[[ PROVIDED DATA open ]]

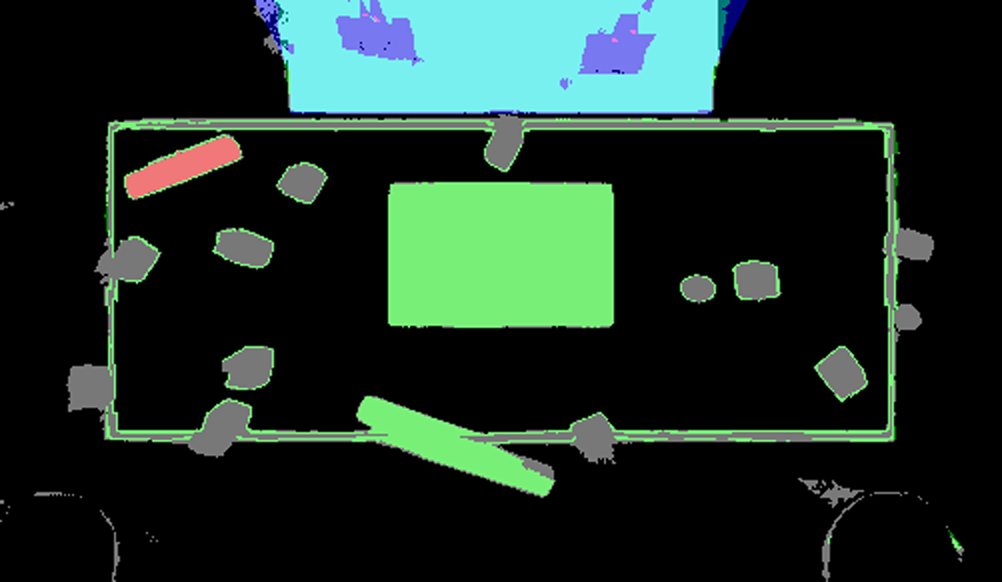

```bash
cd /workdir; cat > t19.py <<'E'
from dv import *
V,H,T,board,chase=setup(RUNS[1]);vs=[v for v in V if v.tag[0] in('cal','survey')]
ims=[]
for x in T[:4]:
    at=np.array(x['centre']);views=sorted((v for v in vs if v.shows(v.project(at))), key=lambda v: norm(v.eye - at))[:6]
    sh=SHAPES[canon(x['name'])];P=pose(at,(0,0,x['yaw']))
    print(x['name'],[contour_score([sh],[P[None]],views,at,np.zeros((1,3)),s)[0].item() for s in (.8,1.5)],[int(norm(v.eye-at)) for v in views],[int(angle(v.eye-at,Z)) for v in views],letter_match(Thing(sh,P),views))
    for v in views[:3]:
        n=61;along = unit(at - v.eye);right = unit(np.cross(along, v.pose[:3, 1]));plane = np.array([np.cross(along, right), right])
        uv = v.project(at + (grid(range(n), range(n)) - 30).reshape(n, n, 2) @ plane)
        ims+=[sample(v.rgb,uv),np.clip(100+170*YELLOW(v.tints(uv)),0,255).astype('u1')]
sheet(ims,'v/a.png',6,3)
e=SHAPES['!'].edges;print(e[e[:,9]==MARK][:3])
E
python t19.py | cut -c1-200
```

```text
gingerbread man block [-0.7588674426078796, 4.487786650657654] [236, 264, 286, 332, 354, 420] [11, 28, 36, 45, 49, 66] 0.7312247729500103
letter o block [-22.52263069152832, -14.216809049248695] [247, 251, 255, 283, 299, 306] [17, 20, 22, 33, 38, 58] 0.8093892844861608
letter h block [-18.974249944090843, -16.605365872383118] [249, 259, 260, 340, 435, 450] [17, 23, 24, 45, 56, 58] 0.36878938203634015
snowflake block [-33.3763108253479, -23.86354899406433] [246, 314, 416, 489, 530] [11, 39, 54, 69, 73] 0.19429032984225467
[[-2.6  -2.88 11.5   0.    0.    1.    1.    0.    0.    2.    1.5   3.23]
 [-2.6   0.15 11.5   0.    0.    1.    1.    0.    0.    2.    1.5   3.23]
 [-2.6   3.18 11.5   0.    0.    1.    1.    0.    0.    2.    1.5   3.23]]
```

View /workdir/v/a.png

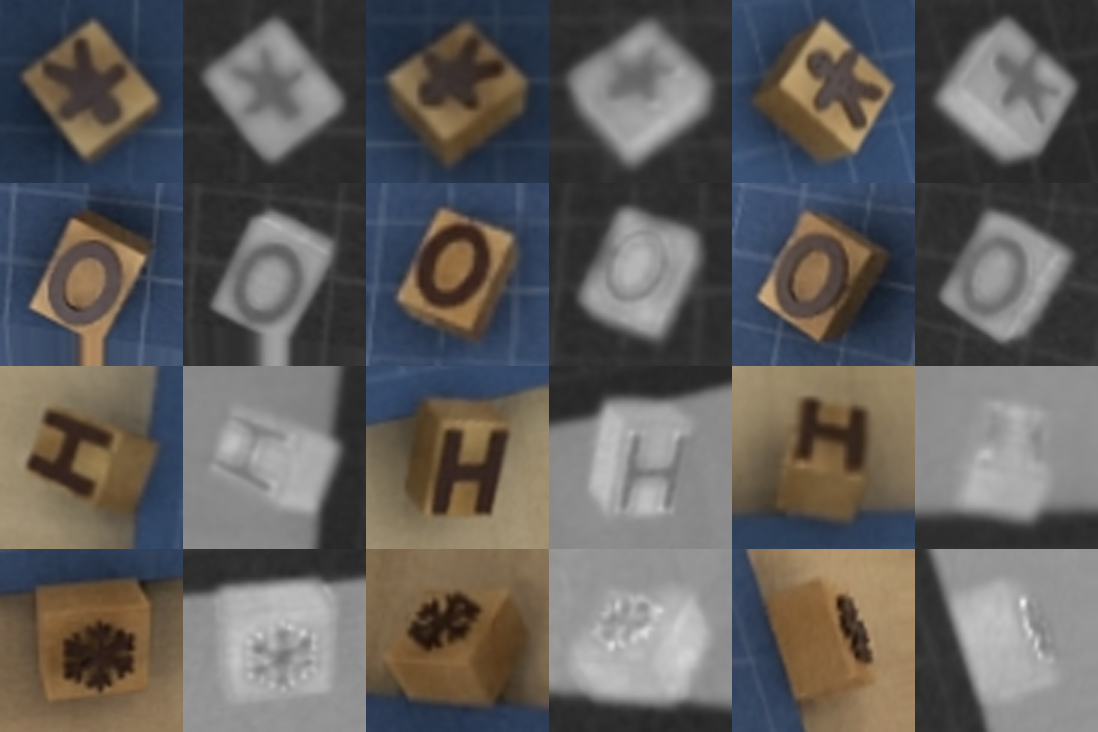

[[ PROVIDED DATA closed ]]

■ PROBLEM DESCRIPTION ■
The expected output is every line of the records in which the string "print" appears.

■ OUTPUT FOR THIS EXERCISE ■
    print(x['name'],[contour_score([sh],[P[None]],views,at,np.zeros((1,3)),s)[0].item() for s in (.8,1.5)],[int(norm(v.eye-at)) for v in views],[int(angle(v.eye-at,Z)) for v in views],letter_match(Thing(sh,P),views))
e=SHAPES['!'].edges;print(e[e[:,9]==MARK][:3])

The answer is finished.